Colour is an important theme in Jarman's films, something that comes across from the clips chosen for Derek. Jarman discusses the groundbreaking sex scene in Sebastiane: how his actors chose to be filmed while sexually excited, and how the painting of the genitals golden overlays the paradoxically innocent-looking, colour-soaked scene.
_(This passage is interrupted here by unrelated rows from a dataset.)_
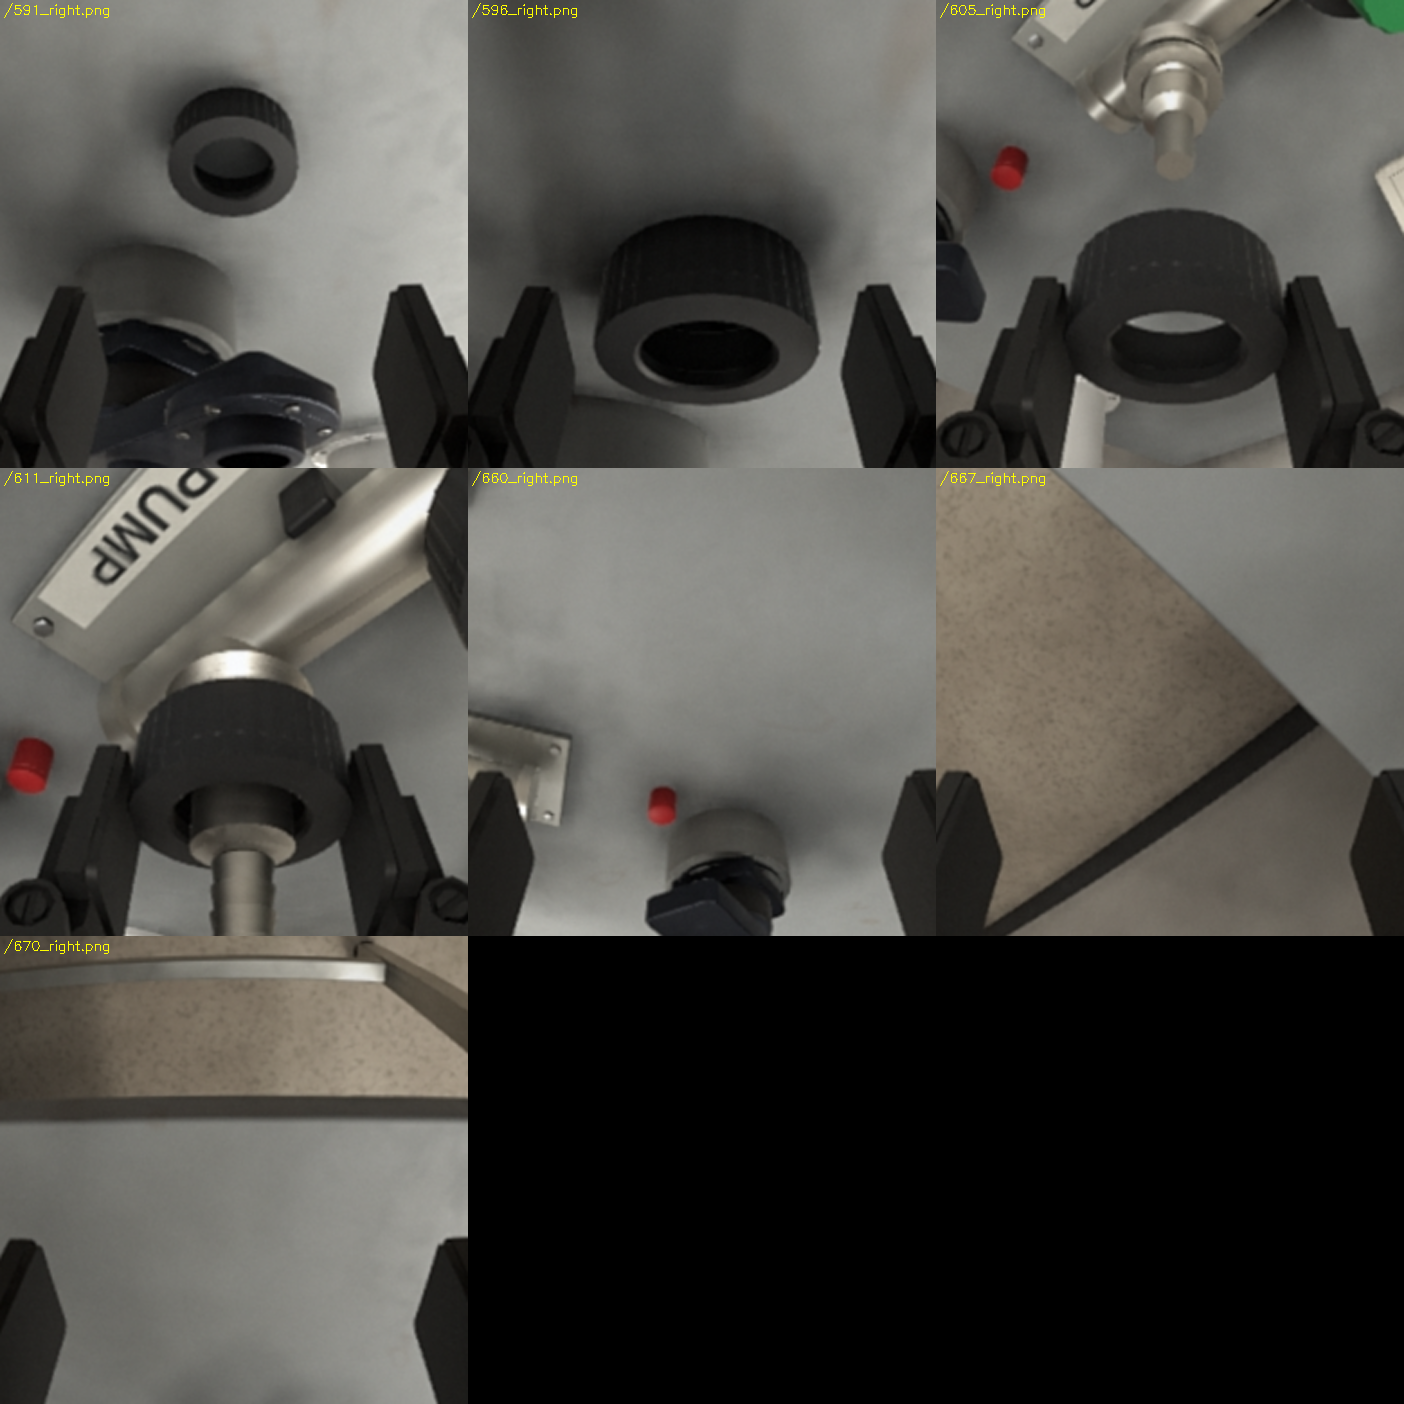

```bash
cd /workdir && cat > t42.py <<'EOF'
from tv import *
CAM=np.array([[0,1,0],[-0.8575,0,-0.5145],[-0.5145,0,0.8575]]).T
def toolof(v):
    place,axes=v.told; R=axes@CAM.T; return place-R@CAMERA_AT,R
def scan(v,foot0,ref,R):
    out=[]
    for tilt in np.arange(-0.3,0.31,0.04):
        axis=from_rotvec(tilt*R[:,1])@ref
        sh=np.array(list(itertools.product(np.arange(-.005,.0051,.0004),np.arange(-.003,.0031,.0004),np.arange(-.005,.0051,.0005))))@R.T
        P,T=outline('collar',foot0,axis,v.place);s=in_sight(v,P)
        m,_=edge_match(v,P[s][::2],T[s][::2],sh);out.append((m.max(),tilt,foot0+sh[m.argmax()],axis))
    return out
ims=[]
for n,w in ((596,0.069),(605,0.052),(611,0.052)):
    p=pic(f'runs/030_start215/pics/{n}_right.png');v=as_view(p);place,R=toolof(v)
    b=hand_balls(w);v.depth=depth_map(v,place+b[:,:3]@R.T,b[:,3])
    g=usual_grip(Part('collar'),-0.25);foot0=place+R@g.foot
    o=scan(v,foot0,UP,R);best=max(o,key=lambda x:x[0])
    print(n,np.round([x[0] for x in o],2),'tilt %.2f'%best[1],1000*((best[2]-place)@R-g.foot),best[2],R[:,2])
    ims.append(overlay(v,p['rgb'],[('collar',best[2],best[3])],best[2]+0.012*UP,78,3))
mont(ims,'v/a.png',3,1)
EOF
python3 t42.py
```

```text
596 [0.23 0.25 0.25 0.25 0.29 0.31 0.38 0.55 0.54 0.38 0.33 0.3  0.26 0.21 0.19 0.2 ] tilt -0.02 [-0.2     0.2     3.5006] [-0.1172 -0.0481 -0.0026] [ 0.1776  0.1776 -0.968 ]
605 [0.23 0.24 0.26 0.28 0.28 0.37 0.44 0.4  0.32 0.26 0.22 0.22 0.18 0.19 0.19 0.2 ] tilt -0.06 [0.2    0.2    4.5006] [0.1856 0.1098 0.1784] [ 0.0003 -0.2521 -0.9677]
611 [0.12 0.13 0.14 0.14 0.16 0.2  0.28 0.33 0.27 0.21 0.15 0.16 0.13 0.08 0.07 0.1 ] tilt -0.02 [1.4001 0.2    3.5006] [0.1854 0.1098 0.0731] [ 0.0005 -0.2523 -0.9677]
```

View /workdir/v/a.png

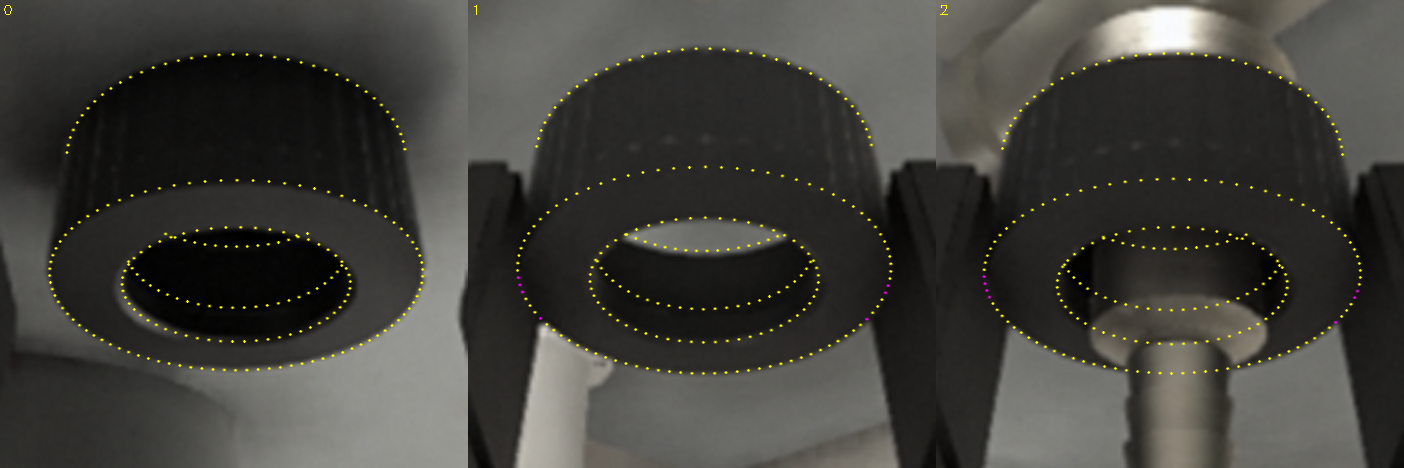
Swinton's narration of Derek knits together the almost disorientating abundance of film clips, interviews and stills. She remembers first encountering Jarman in the mid-1980s. "I had run away to join a different circus myself – Planet Jarmania. He was the first person I met who could gossip about St Thomas Aquinas and hold a steady camera at the same time, as he did at our first meeting. Derek was, for us young ones just moved to London from university or homes in the provinces, the greatest fun grown-up you can imagine being around. He wore his renegade identity like a buccaneer's cape: lightly and with gleeful pride – in fact, a proper swagger – and he made it his business to be inclusive. He spun a party out of every production meeting, every shoot day, every elevenses.

"But what I remember most vividly about living alongside him for nine years, after all the paper parades and balloons on sticks, was the peaceableness of our pootling about in silence at Dungeness in the garden, on the beach, in his studio, for hours at a time. He was above all a fine – quiet – companion. I miss him very much more for this reason than any other."

Yet the paintings in the exhibition are almost unbearably sad. There is a broken quality about them; nothing is whole. Julien admits: "There is an ambivalence about his paintings. They are quite difficult." Again, Derek comes to the rescue with an explanation: Jarman was finding it increasingly difficult to find funding for films, and turned instead to painting. In the film, he says firmly that this is not a problem for him as painting is a primary interest, but, somehow, watching him wielding his hammer smashing panes of glass, he looks achingly fragile.

In one of the first scenes of Derek, Swinton reflects on how it was Jarman's wish at one point to evaporate from view and take his work with him – and how close to the truth this has become. "There is a whole generation of people who will never have heard of Derek Jarman and are just the kind of people who would love his films. And where are they? They have only recently started to be talked about being released on DVD... [They're rarely seen] on video and seldom in cinemas. You know, where are independent distributors? How is it going to be possible for independent distributors to feel powerful enough to distribute this kind of work in the future and to educate the film audience?"